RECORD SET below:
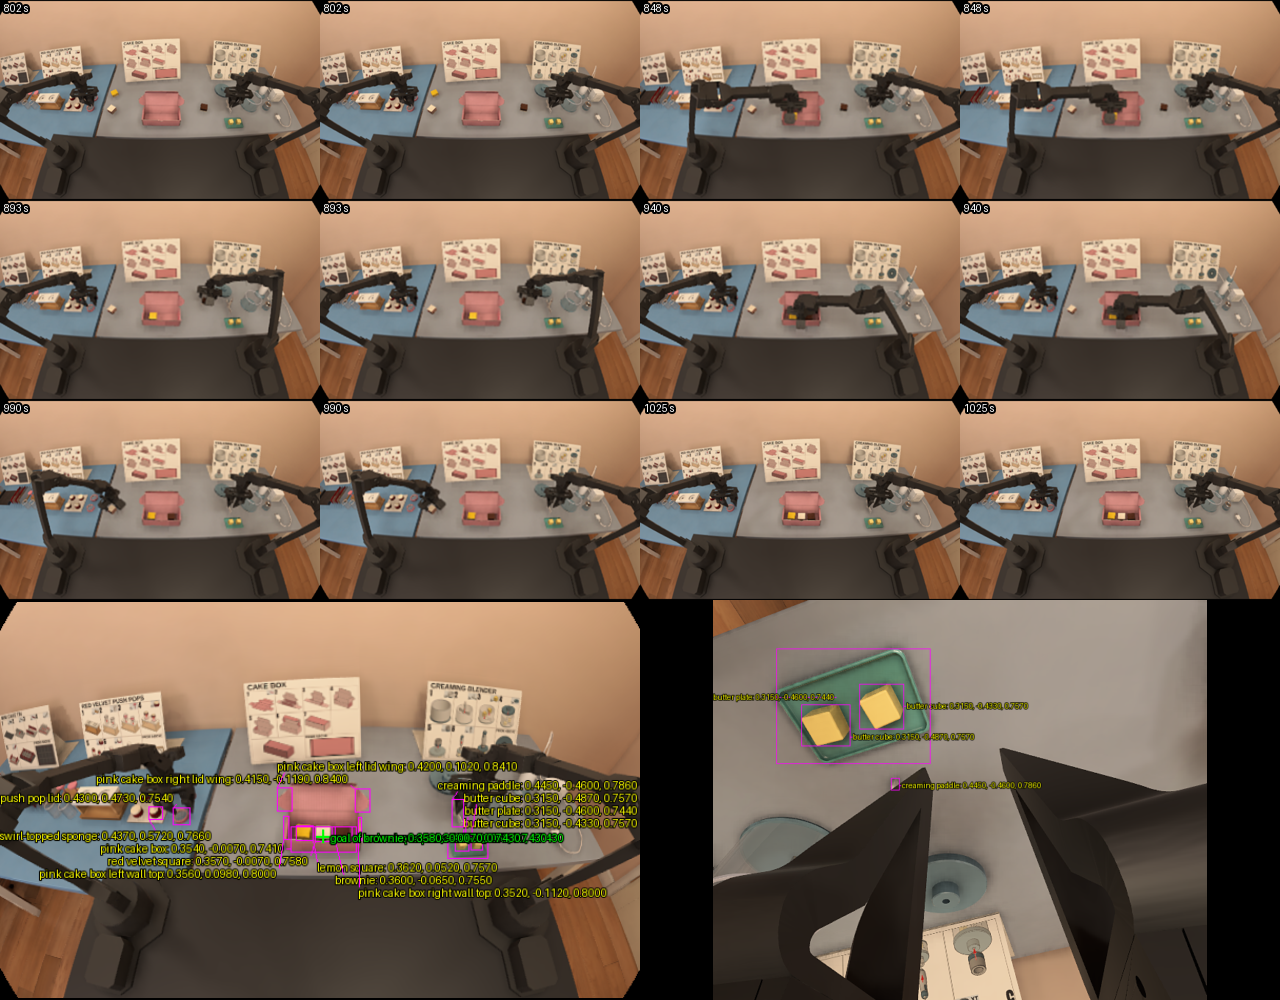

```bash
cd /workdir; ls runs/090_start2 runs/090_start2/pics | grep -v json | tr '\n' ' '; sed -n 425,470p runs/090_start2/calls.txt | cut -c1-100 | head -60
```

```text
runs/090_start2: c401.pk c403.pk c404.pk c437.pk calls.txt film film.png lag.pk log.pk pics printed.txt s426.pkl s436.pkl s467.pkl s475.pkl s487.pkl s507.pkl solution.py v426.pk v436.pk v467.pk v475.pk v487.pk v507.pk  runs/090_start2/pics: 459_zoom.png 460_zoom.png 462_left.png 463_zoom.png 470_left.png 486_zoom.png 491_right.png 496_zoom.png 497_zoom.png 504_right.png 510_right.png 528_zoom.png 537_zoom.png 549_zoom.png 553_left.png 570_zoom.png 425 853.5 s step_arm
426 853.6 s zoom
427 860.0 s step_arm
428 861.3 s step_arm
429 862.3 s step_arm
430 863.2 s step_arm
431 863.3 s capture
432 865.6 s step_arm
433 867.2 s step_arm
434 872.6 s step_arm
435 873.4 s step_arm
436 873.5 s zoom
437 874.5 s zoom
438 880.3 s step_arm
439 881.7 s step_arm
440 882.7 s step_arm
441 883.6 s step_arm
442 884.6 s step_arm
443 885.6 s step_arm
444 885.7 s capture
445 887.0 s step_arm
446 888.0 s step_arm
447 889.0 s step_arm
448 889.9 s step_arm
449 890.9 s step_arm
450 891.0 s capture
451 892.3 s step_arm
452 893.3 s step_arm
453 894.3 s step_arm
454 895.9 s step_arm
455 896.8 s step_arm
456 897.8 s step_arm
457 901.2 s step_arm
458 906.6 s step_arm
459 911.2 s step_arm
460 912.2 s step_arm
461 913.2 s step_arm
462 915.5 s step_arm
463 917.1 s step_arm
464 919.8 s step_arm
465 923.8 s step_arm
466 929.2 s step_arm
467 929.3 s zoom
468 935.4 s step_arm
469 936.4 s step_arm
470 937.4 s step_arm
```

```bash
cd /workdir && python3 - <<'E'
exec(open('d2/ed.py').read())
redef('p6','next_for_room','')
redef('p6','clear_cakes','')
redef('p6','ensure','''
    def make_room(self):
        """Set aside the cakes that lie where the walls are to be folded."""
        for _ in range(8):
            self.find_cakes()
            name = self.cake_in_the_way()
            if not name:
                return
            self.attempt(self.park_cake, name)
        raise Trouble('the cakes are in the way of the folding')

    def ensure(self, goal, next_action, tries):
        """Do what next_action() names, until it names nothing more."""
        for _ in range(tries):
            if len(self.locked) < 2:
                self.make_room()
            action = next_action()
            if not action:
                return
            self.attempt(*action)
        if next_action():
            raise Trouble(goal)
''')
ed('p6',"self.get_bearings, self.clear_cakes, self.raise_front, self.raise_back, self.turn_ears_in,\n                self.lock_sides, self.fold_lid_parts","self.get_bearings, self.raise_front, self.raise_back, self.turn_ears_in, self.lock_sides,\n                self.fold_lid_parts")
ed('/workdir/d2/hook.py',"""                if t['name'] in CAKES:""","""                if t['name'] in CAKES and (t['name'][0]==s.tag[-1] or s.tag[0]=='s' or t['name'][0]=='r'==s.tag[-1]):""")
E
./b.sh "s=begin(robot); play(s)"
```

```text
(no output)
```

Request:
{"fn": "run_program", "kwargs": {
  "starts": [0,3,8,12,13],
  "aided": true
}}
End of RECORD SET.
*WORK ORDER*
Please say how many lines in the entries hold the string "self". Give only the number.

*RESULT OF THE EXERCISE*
9